Universal algorithms and architectures based on memory-resistor storage-computing integration for efficient on-chip learning.

Edge learning using neuromorphic memory resistor chips

Demonstration of Incremental Learning for Automatic Tracking Control of a Small Car

For the same task, the energy consumption of on-chip learning achieved by this chip is only 3% of that of a specialized ASIC system under advanced technology, demonstrating outstanding energy efficiency advantages and great potential for meeting the high computing power demands of the AI era. This provides an innovative development path for breaking through the energy efficiency bottleneck under the traditional von Neumann computing architecture.

"The on-chip learning of storage and computation integration can effectively protect user privacy and data while achieving lower latency and smaller energy consumption," explained Dr. Yao Peng, a postdoctoral researcher. Referring to biomimetic brain processing methods, this chip can achieve fast "on-chip training" and "on-chip recognition" for different tasks, effectively performing incremental learning tasks in edge computing scenarios with low power consumption to adapt to new situations and learn new knowledge, meeting users' personalized needs.

For example, some people are accustomed to adding a short dash in the middle of the number "7". At first, the intelligent chip does not recognize this symbol, but after training on two or three such written "7"s, it can accurately recognize it as the number "7".

In the complex and ever-changing international situation, breaking through "bottleneck" technology remains a current focus.

Faced with practical problems such as a shortage of advanced research and development equipment, team members are somewhat at a loss as to whether each step they take is correct, whether the results can meet expectations, and whether the technology can be further optimized. All of these are huge burdens on everyone.

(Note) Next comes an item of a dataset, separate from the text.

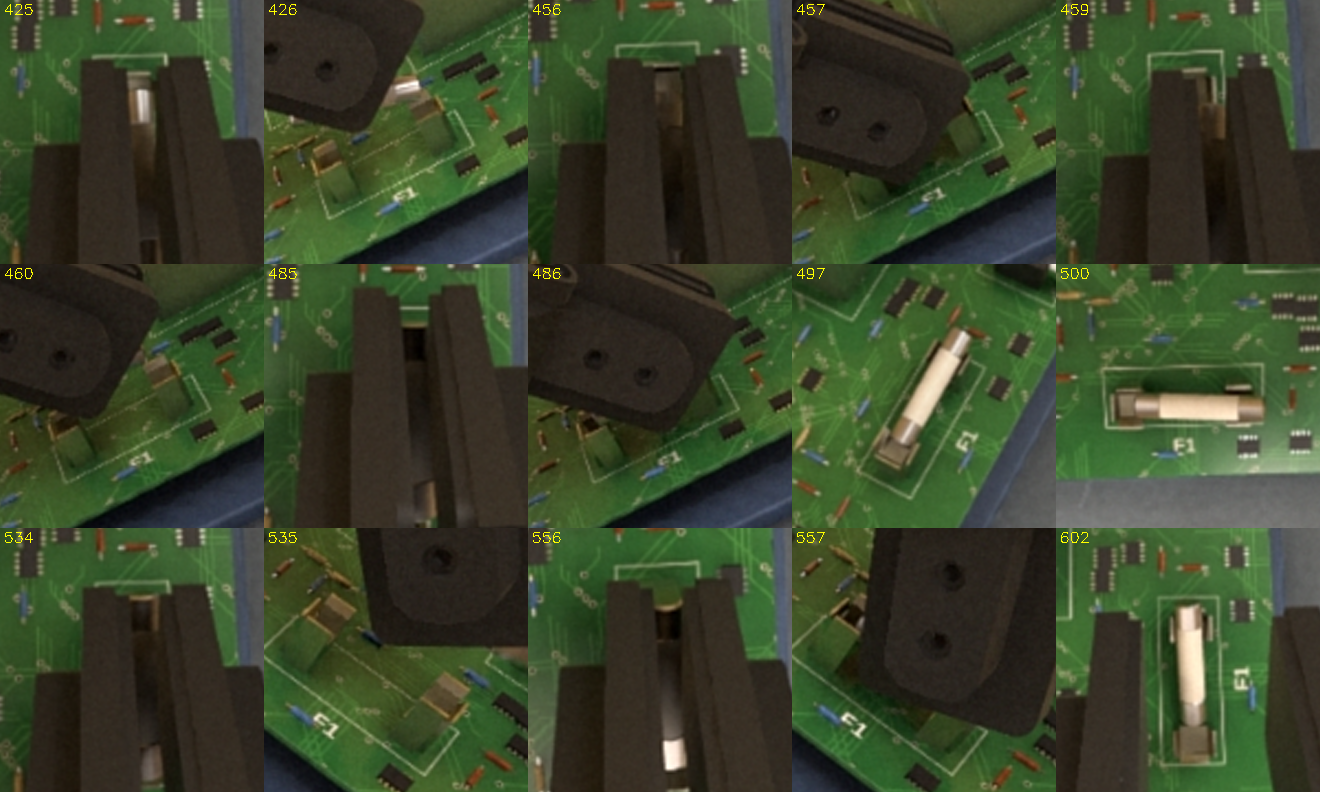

Firstly, there are technological challenges. The development of memristor chips involves cutting-edge knowledge from multiple disciplines such as materials science, physics, and electronic engineering. Among many technical challenges, the first one to be addressed is how to achieve large-scale integration of memristive devices. Through a large number of experiments and theoretical studies, the team proposed an architecture-circuit-process co-optimization method, which provided guidance for the design of storage and computation integrated system.

Secondly, there are engineering challenges. With the large-scale integration process and critical circuit design in place, how can errors caused by bottom-up multi-scale non-ideal effects be overcome and assembled into an efficient system chip? With the joint efforts of the team's teachers and students, the STELLAR architecture was proposed, algorithm optimization and simulation experiments were completed, and a highly efficient storage and computation integrated learning chip was fabricated, achieving a significant improvement in speed and energy efficiency.

"The road is difficult, but it holds extraordinary significance. It is an important battlefield in the current global high-tech field," Gao Bin believes. Chip research is a long and arduous process, with no apparent breakthrough in sight. However, through continuous research and learning, valuable achievements are obtained.

As the first authors of academic papers, Zhang Wenbin and Yao Peng have gained extensive knowledge in various research fields such as semiconductors, microelectronics, software algorithms, and neuromorphic computing during their doctoral studies. They have accumulated rich research and development results and valuable engineering experience.

From nothing to something, from weakness to strength. On this path of scientific research, which has no shortcuts, these "chip youth" have experienced countless moments of giving up after preparation and observation, only to start anew after numerous setbacks, overcoming one challenge after another.

Looking to the future, Wu Huaqiang hopes that the team's solutions and technologies can go beyond the laboratory and effectively promote the transformation of scientific research achievements. They are dedicated to serving the needs of the country and society.